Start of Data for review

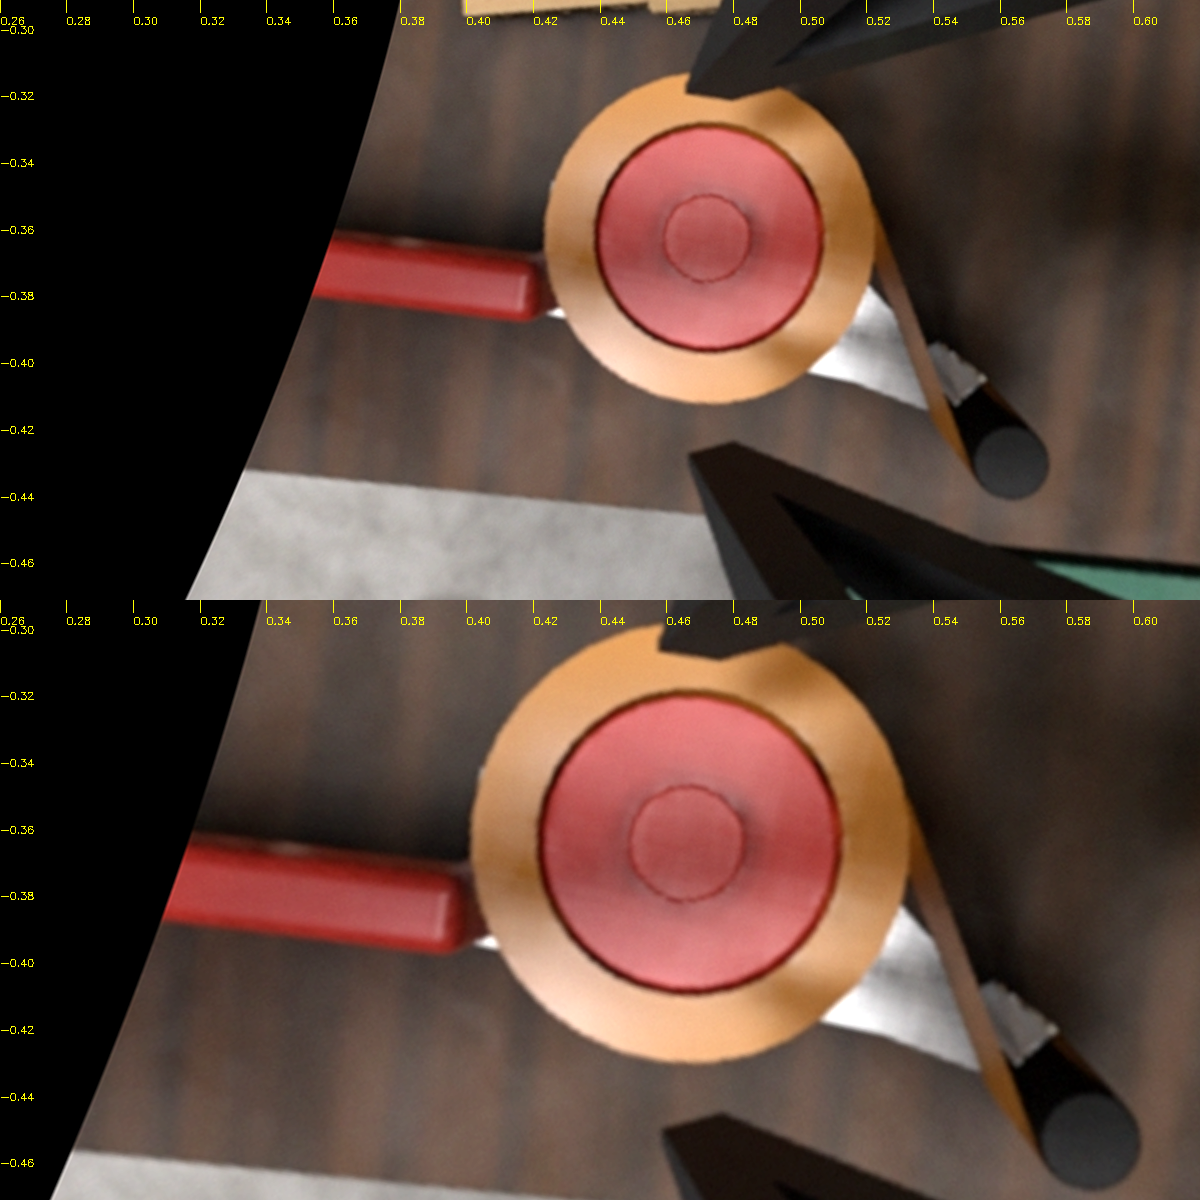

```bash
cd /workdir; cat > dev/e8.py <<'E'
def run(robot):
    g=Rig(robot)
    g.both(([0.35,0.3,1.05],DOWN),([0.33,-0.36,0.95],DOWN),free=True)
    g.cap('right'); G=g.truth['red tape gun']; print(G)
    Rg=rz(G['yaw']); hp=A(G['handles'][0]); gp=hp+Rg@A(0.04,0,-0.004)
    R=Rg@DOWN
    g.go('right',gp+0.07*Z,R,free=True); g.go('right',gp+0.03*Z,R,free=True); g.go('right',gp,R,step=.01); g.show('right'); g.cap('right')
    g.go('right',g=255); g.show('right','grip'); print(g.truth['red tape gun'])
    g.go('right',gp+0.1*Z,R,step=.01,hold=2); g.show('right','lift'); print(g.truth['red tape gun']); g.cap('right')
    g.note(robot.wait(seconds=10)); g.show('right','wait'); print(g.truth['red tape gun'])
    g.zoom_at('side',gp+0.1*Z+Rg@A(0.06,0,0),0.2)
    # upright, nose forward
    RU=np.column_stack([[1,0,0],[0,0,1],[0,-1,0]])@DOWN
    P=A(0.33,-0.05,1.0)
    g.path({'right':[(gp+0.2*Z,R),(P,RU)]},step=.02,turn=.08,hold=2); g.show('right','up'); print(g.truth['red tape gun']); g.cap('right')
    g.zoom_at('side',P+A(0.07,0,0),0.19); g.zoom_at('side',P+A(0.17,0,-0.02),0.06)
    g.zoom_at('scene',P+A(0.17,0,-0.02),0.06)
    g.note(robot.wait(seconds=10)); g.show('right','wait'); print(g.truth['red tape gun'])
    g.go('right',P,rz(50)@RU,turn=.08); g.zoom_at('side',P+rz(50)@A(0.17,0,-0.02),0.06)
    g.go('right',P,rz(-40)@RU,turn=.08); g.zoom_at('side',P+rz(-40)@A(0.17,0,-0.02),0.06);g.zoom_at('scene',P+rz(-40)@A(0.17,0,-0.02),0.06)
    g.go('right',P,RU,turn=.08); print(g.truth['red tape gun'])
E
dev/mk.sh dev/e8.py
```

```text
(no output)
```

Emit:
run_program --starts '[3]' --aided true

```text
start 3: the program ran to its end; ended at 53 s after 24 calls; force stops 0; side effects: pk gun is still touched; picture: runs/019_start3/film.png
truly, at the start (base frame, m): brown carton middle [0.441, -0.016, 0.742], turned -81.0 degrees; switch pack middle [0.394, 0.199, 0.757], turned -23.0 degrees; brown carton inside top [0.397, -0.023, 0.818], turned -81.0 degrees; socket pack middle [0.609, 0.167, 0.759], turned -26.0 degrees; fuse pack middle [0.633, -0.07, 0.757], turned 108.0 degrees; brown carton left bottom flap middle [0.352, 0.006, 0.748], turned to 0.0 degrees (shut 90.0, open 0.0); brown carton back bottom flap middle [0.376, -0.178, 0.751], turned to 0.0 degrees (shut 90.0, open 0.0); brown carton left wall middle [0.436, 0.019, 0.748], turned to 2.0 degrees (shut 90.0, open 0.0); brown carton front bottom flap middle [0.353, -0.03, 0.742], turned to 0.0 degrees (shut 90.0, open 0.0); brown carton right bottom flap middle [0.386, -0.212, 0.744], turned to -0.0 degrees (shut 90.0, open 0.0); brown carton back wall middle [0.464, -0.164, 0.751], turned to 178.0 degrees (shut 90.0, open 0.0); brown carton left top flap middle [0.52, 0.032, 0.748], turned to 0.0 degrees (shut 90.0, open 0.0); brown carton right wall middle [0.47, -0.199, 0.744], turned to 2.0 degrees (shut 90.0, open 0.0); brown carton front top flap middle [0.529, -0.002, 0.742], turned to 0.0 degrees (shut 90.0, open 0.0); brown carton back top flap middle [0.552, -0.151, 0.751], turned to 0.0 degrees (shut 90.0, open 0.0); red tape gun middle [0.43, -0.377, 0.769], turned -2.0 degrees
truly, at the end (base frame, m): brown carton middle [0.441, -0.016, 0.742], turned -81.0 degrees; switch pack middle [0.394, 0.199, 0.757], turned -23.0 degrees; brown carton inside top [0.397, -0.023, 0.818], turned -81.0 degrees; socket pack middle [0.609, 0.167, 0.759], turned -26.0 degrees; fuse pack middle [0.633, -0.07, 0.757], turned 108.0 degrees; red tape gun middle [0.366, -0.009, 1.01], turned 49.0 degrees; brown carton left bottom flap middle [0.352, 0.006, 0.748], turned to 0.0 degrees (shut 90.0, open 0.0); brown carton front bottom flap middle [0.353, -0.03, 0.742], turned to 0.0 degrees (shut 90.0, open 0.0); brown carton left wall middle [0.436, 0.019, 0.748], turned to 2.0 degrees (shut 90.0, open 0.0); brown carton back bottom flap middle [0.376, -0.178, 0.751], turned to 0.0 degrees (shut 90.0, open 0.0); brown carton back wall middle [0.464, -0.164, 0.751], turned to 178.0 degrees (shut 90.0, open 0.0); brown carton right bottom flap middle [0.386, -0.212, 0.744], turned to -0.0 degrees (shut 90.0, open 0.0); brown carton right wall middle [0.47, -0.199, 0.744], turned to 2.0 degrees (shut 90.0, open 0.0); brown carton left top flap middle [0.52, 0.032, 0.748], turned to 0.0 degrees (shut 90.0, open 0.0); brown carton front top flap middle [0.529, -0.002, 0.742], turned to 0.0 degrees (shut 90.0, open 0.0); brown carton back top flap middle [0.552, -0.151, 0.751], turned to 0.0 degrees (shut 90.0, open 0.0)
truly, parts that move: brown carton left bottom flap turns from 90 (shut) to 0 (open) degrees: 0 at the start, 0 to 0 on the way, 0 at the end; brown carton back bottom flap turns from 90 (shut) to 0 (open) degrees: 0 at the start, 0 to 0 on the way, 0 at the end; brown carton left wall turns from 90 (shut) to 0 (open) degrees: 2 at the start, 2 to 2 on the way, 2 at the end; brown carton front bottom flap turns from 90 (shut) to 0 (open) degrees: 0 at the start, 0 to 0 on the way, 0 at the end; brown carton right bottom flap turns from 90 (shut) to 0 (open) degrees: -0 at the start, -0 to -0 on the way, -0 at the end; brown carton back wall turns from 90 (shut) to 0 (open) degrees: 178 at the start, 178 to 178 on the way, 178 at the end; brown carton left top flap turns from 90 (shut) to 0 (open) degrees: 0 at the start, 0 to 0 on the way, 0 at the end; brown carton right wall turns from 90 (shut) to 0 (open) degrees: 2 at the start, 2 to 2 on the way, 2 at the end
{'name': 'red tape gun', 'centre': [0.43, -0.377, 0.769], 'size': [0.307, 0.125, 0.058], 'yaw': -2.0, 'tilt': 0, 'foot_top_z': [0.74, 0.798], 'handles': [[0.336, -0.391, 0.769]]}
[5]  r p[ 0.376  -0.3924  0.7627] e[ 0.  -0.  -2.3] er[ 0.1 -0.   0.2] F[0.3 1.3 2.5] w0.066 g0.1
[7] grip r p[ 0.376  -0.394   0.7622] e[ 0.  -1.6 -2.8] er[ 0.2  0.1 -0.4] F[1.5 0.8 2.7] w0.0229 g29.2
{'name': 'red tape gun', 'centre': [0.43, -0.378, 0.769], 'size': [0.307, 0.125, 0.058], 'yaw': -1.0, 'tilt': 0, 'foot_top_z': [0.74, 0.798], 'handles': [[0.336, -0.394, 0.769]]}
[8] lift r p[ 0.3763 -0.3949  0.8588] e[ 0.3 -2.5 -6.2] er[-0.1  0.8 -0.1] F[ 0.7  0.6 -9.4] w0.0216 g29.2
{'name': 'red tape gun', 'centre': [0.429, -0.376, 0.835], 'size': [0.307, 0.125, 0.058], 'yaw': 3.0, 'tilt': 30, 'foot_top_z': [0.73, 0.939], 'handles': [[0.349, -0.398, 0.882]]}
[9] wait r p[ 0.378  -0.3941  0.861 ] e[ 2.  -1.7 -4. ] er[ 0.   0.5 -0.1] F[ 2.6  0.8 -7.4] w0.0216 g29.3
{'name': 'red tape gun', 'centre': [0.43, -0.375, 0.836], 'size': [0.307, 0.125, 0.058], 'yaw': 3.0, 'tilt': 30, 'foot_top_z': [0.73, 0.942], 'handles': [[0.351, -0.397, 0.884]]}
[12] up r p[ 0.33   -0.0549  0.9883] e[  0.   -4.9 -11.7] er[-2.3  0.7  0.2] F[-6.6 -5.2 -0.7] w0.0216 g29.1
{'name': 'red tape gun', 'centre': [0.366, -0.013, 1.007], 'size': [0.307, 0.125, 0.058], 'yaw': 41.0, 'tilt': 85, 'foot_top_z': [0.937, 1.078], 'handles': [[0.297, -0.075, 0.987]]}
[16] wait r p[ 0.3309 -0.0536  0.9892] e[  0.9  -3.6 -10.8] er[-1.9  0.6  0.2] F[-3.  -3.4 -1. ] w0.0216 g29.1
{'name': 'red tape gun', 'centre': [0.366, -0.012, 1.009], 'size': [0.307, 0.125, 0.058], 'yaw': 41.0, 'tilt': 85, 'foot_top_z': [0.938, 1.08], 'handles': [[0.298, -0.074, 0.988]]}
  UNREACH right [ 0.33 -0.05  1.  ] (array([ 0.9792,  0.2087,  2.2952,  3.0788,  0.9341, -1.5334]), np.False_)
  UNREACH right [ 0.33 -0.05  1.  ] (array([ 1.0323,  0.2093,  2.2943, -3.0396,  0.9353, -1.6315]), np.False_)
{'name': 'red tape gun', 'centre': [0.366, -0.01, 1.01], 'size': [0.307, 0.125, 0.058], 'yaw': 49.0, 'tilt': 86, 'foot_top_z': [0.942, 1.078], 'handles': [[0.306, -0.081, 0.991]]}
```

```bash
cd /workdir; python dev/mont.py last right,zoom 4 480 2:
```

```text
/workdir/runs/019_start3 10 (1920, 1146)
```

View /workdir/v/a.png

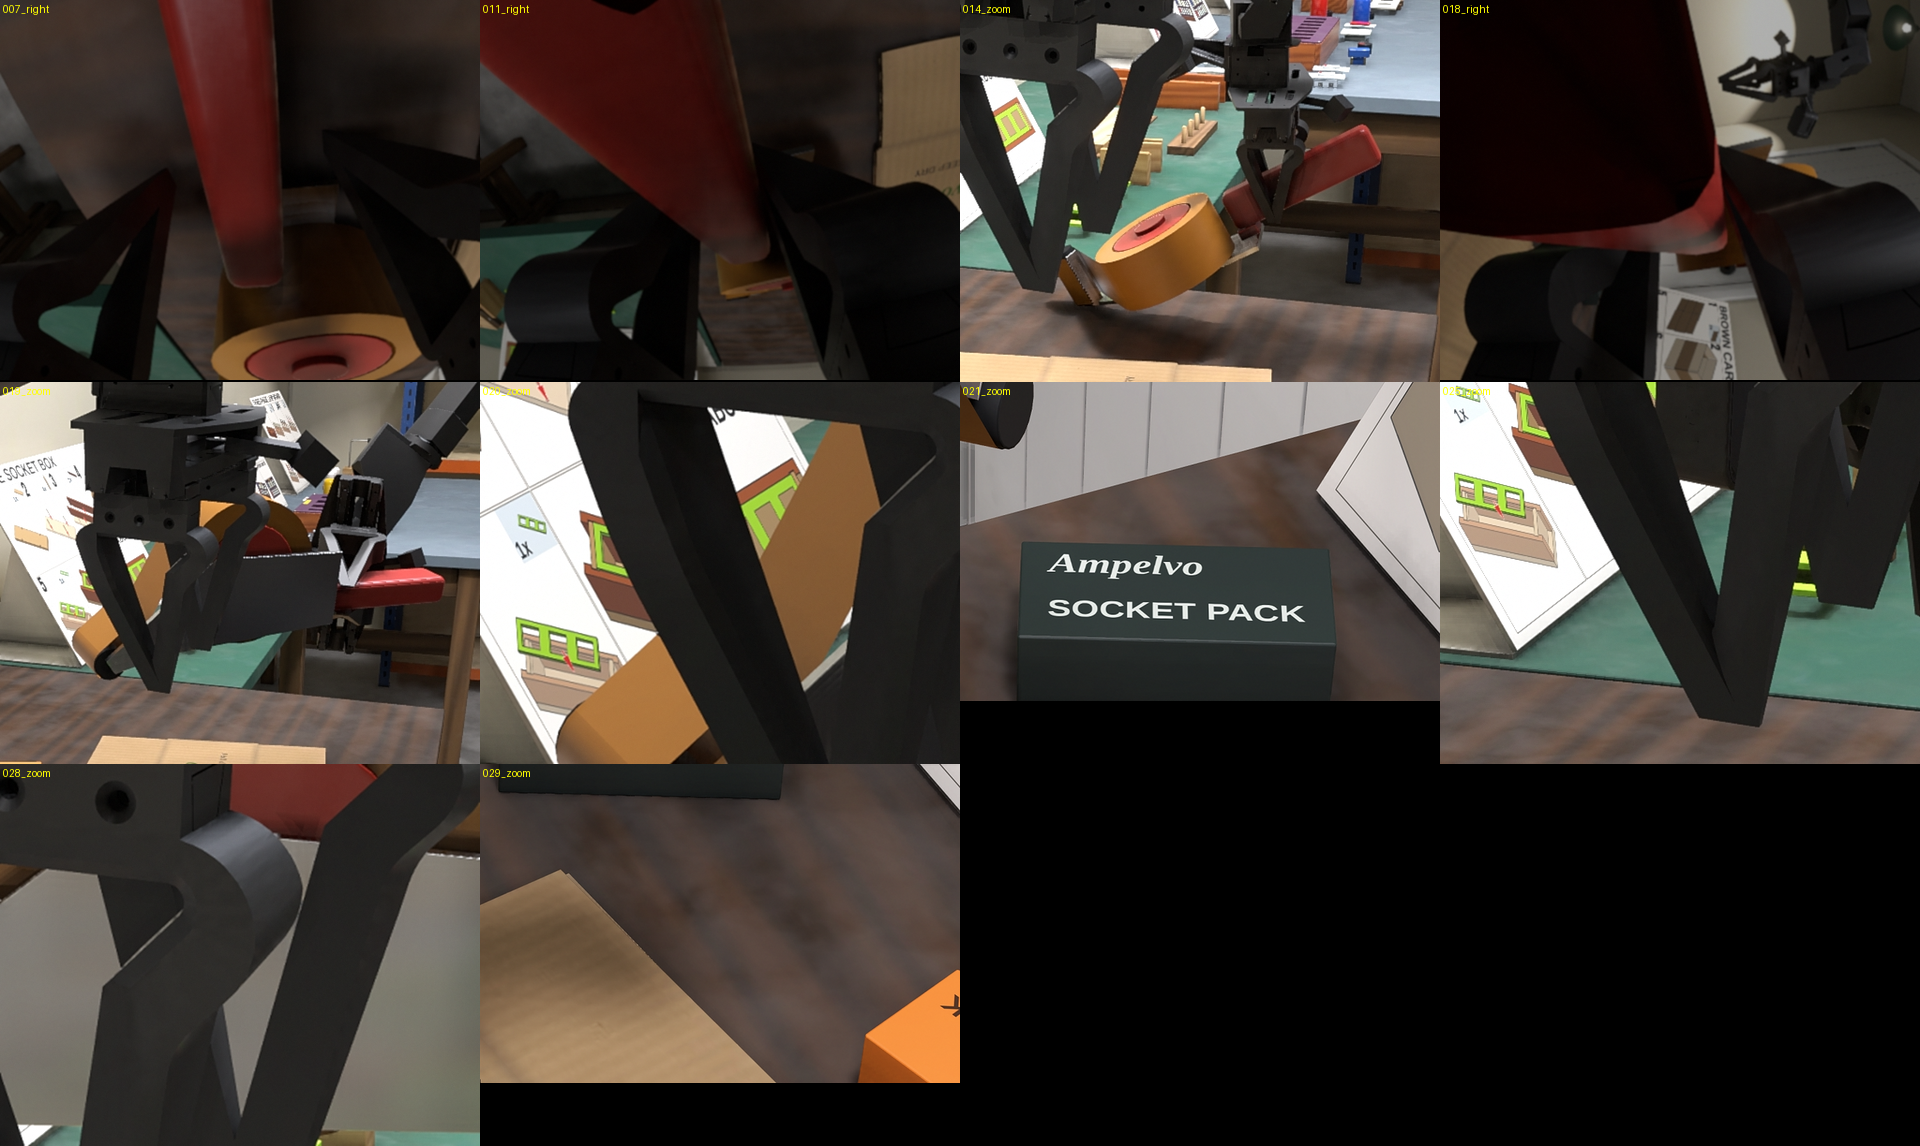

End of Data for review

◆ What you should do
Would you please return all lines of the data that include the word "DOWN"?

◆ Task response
    g.both(([0.35,0.3,1.05],DOWN),([0.33,-0.36,0.95],DOWN),free=True)
    R=Rg@DOWN
    RU=np.column_stack([[1,0,0],[0,0,1],[0,-1,0]])@DOWN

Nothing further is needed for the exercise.